RBA OFFICIAL
 
2020/08/31(月) 12:42

日本財団 渋谷区公園トイレ整備に17億円 「西原一丁目」完成/真逆の児童遊園

投稿者:  牧田司

IMG_7721.jpg
「西原一丁目公園トイレ」

 日本財団は8月31日、国内外の16名の著名な建築家・デザイナーを起用して渋谷区内の公園17か所にトイレを設置するプロジェクト「THE TOKYO TOILET」のうちの一つ、「西原一丁目公園トイレ」(デザイン:坂倉建築研究所取締役会長・坂倉竹之助氏)が完成したのに伴い報道陣に公開した。

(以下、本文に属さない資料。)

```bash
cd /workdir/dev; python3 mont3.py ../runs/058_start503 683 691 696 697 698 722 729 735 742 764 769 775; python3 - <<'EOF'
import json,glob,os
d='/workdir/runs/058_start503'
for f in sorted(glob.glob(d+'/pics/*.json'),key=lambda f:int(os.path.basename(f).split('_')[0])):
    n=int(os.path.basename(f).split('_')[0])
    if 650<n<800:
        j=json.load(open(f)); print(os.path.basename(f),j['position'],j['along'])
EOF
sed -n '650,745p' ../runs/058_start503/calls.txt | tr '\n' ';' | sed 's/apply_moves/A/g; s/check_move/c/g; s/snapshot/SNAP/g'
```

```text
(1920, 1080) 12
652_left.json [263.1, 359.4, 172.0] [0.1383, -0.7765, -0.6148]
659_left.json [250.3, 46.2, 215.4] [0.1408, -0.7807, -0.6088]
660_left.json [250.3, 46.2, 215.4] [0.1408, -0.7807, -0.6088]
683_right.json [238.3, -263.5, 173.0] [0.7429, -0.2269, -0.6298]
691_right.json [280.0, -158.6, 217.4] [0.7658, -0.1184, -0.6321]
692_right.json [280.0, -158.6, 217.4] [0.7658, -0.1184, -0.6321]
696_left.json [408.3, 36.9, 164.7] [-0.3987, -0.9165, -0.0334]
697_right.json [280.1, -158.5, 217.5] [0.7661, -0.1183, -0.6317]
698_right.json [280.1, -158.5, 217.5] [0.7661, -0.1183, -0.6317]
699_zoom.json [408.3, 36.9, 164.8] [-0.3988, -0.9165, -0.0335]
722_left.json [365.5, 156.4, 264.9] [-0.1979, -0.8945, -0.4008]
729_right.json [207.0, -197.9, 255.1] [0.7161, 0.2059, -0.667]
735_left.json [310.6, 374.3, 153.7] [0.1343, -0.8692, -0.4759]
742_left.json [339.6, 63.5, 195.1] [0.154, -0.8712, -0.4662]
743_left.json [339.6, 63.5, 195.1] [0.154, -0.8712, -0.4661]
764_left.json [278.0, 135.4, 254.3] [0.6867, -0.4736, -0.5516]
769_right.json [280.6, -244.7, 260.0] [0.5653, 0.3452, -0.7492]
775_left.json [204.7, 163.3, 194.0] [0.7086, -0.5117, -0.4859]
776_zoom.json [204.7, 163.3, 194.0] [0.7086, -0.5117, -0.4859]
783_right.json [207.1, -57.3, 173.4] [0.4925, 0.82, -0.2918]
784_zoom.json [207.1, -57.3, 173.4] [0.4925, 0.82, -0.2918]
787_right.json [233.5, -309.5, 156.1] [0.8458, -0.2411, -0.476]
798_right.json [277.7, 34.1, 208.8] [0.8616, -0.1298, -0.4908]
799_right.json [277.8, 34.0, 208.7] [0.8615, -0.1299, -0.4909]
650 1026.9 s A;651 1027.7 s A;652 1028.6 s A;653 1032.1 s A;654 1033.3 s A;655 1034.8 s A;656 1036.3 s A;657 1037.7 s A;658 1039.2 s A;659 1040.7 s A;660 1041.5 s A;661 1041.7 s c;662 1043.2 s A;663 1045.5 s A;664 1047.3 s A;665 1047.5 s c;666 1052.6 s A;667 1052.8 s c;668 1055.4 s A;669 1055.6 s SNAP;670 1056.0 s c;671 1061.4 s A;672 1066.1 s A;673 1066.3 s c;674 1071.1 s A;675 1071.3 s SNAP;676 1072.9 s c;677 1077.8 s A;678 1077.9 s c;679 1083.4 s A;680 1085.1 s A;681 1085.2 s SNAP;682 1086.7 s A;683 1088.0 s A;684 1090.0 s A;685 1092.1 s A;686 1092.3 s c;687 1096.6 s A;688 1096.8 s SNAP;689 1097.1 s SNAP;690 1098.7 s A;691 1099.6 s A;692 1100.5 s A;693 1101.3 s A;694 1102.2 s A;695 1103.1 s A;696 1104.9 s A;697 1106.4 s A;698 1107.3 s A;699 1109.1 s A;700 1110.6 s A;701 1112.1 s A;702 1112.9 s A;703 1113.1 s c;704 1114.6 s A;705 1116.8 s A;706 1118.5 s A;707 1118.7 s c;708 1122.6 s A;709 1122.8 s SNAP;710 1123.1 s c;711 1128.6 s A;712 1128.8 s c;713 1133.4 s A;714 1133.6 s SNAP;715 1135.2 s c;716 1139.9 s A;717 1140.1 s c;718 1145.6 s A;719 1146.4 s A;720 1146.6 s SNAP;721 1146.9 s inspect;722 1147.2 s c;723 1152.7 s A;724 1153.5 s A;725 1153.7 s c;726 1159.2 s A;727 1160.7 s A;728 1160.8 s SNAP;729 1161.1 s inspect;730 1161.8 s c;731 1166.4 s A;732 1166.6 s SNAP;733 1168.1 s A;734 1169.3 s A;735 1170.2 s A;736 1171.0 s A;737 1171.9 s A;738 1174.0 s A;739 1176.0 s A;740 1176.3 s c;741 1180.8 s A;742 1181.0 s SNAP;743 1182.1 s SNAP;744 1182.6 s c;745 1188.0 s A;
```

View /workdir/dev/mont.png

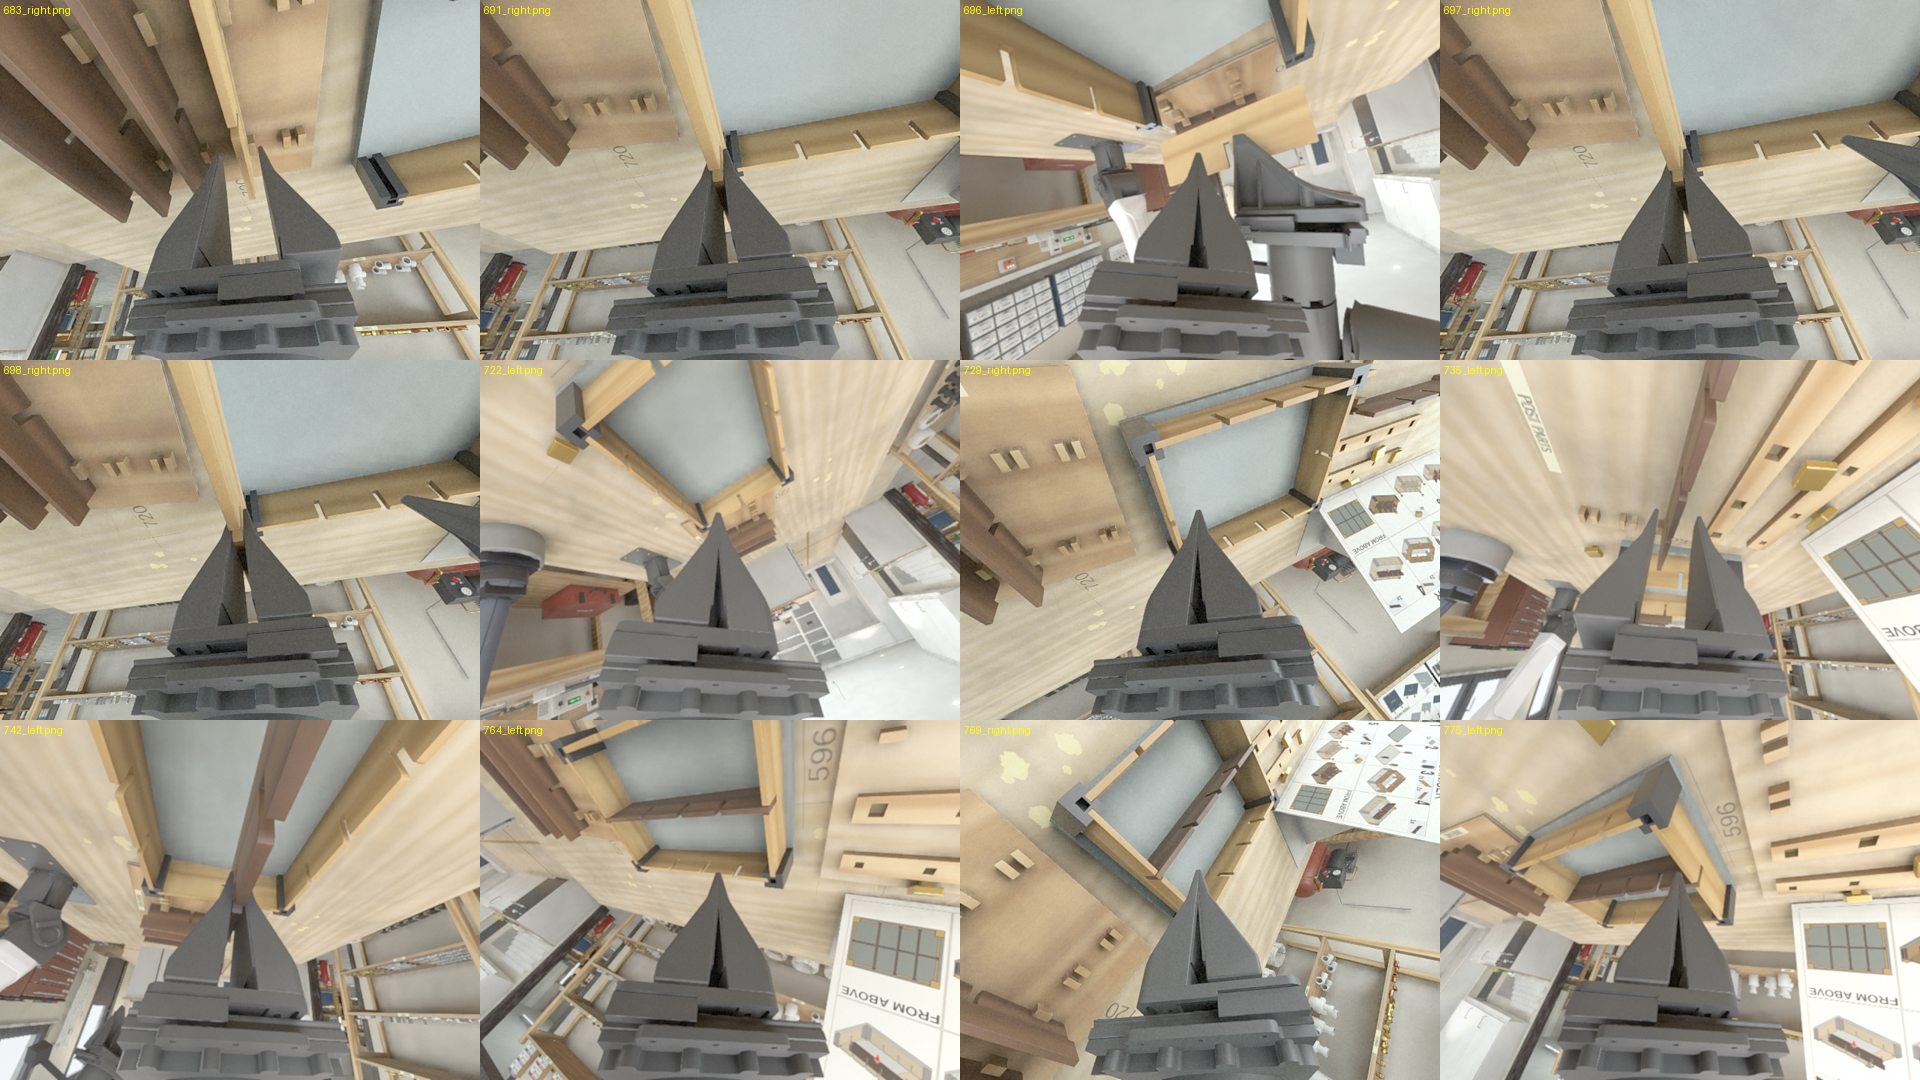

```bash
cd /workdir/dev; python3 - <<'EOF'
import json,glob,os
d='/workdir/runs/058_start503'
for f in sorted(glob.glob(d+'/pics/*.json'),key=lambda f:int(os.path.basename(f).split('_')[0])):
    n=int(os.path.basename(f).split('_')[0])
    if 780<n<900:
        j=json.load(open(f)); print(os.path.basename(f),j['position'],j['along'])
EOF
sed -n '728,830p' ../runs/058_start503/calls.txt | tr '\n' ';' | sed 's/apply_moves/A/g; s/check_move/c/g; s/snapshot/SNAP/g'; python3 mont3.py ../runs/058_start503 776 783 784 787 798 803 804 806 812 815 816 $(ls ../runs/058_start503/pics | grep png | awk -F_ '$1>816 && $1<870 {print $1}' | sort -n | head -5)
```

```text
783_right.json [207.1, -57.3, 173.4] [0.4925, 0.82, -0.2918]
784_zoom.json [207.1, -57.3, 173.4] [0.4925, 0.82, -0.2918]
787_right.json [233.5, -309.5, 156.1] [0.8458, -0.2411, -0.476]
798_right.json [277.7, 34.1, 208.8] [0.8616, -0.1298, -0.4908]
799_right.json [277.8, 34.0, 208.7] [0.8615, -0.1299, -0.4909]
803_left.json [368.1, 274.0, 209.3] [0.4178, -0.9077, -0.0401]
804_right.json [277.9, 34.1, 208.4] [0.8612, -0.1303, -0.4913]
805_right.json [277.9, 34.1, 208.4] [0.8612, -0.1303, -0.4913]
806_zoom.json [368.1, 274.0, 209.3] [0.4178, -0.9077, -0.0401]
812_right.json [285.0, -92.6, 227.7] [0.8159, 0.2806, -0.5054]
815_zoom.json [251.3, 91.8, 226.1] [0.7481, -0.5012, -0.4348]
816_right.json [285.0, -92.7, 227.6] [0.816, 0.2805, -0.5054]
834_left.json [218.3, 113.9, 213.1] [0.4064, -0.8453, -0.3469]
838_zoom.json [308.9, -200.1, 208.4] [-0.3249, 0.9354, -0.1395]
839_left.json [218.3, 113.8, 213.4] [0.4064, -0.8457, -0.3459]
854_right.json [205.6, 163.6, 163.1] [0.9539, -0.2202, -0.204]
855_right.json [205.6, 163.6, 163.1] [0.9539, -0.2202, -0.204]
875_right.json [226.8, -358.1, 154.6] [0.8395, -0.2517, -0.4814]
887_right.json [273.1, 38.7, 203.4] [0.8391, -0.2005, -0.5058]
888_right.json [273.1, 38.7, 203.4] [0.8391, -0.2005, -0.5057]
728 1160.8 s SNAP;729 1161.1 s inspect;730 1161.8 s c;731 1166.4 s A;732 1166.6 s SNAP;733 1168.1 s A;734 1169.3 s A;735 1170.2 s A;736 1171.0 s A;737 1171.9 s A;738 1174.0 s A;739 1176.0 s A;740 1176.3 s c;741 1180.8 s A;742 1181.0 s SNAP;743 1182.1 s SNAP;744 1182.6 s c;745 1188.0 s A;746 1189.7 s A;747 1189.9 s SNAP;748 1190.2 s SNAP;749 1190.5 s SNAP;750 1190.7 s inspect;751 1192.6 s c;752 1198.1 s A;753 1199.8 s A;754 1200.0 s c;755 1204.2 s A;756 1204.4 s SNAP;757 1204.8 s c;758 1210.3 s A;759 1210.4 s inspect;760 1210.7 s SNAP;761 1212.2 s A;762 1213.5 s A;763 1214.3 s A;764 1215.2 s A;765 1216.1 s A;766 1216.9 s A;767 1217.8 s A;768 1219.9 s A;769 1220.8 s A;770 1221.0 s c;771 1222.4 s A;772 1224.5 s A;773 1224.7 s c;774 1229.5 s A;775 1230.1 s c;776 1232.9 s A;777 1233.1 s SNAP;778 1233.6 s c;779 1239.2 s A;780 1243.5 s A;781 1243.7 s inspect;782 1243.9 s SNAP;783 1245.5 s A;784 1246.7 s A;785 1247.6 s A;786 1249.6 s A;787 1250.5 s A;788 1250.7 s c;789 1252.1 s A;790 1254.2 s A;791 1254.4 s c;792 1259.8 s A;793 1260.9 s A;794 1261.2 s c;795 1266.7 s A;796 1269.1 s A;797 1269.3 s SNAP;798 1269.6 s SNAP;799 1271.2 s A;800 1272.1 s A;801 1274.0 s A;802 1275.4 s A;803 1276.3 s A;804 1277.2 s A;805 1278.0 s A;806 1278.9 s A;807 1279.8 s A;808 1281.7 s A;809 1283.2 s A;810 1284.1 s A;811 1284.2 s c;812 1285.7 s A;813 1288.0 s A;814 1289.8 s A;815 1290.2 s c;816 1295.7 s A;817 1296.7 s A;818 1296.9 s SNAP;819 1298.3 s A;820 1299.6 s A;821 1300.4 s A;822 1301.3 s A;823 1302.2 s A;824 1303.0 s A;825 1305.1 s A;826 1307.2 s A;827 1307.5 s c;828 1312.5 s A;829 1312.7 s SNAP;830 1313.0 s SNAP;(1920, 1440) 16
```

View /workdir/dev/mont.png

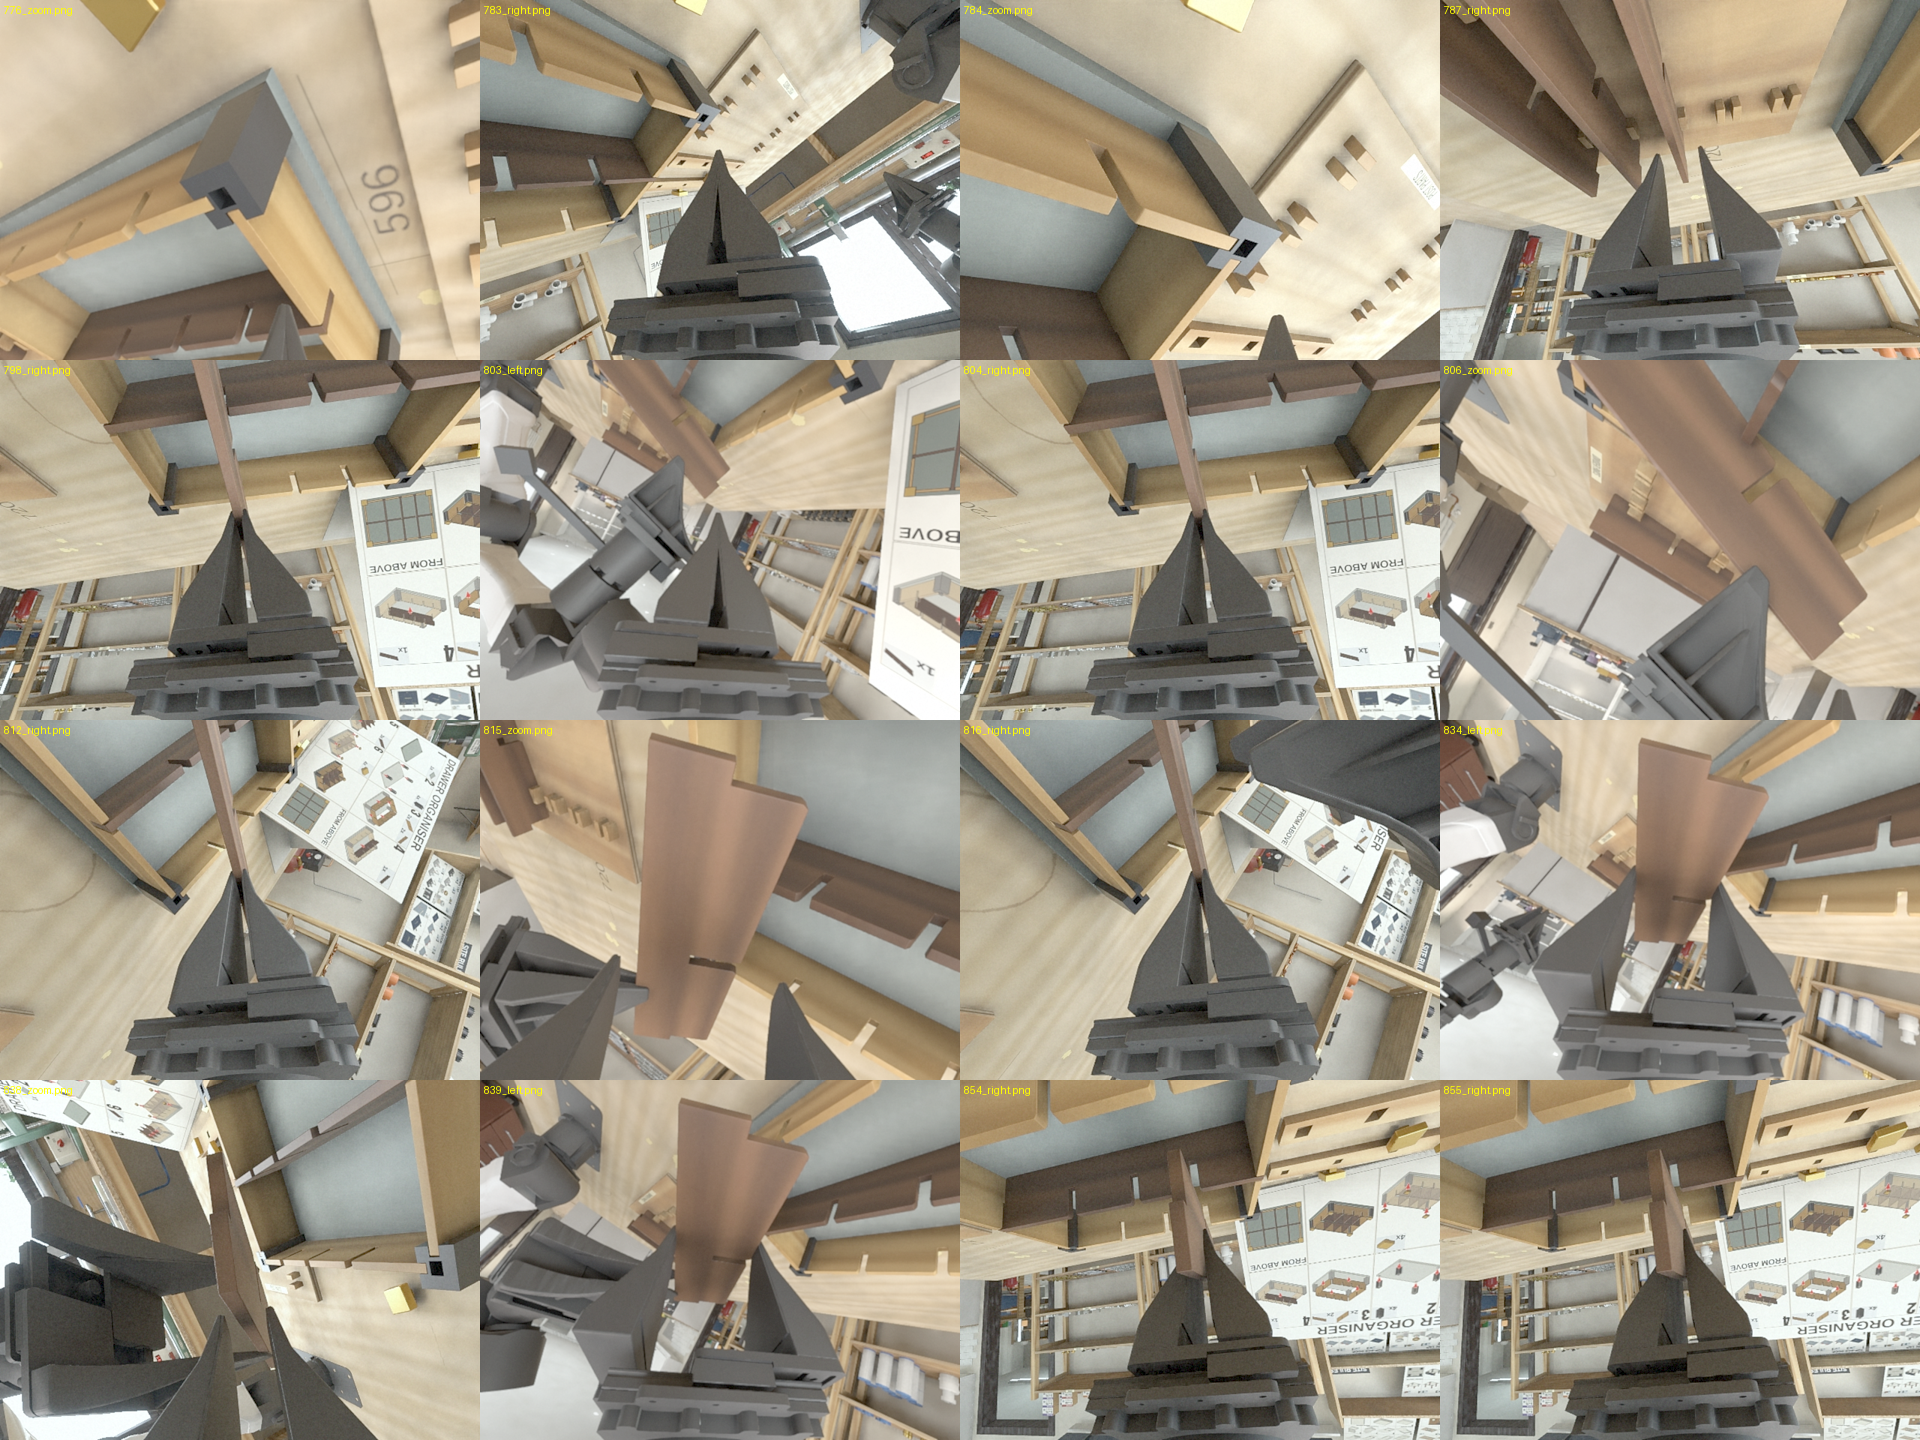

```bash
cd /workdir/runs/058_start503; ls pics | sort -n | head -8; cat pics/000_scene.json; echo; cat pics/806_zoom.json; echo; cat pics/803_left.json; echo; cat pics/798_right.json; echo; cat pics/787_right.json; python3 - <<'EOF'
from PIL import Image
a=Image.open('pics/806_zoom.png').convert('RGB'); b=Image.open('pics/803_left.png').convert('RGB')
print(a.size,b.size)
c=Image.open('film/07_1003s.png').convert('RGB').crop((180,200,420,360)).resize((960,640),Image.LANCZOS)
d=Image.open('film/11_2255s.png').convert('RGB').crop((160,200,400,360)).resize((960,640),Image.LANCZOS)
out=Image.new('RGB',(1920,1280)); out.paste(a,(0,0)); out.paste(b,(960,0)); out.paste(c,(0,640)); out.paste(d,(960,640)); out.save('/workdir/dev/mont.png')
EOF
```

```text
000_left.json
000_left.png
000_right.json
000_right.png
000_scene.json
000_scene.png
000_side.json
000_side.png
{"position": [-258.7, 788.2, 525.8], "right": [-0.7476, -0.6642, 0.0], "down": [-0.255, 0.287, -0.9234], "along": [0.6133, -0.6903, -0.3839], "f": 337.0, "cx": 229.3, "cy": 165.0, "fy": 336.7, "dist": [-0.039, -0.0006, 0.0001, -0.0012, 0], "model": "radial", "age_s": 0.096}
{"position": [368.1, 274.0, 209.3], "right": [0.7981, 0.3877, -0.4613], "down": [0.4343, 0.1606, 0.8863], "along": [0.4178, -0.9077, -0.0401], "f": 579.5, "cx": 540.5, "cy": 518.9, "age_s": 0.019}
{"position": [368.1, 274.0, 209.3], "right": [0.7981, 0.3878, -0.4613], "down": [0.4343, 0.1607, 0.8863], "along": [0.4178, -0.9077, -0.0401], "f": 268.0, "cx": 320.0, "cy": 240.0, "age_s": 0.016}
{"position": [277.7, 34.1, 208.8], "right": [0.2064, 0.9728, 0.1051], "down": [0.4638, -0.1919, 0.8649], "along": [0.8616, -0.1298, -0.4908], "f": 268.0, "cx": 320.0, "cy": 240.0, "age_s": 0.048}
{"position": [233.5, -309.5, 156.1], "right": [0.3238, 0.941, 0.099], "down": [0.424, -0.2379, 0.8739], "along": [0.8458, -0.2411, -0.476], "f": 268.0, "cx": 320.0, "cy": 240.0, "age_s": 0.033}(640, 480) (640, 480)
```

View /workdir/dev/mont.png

 「西原一丁目公園トイレ」のテーマは「ANDON TOILET」。「従前は利用頻度が極めて少ない実態があり、近寄りがたい印象すらあります。一般的なトイレ整備の目標とされる便器数の充足、待ち時間解消といった“数”や“時間”という数値とはまた別の魅力を持たせることでみんなが『利用したいと思う』トイレを創出することが、この敷地では重要と考えます。“行燈”としてのトイレが公園を明るく照らし出すことで、誰もが気軽に訪れる公共空間として望ましい姿になることを願っています」(同財団プレス・リリース)としている。

 プロジェクトは、同財団が渋谷区の協力を得て誰もが快適に使用できる公共トイレを2020年夏までに区内17カ所に設置・寄付し、2023年までは同財団も維持管理に関わるもの。クリエイターは安藤忠雄、伊東豊雄、隈研吾、槇文彦氏、坂茂氏ら16名。今回のトイレを含めて7か所で完成、または近く完成する。整備費用は7か所で約7.5億円。全体では17億円くらいになるもようだ。

IMG_7728.jpg

IMG_7723.jpg
2つある男女共用ブース(ほかに車いすも利用できる「だれでもトイレ」がある)

◇       ◆     ◇

 今回のトイレは建設中にも取材しており、記事を添付したので参照していただきたい。ライトグリーンの外観が美しく、周囲に低中高木を巡らしている素晴らしいトイレだ。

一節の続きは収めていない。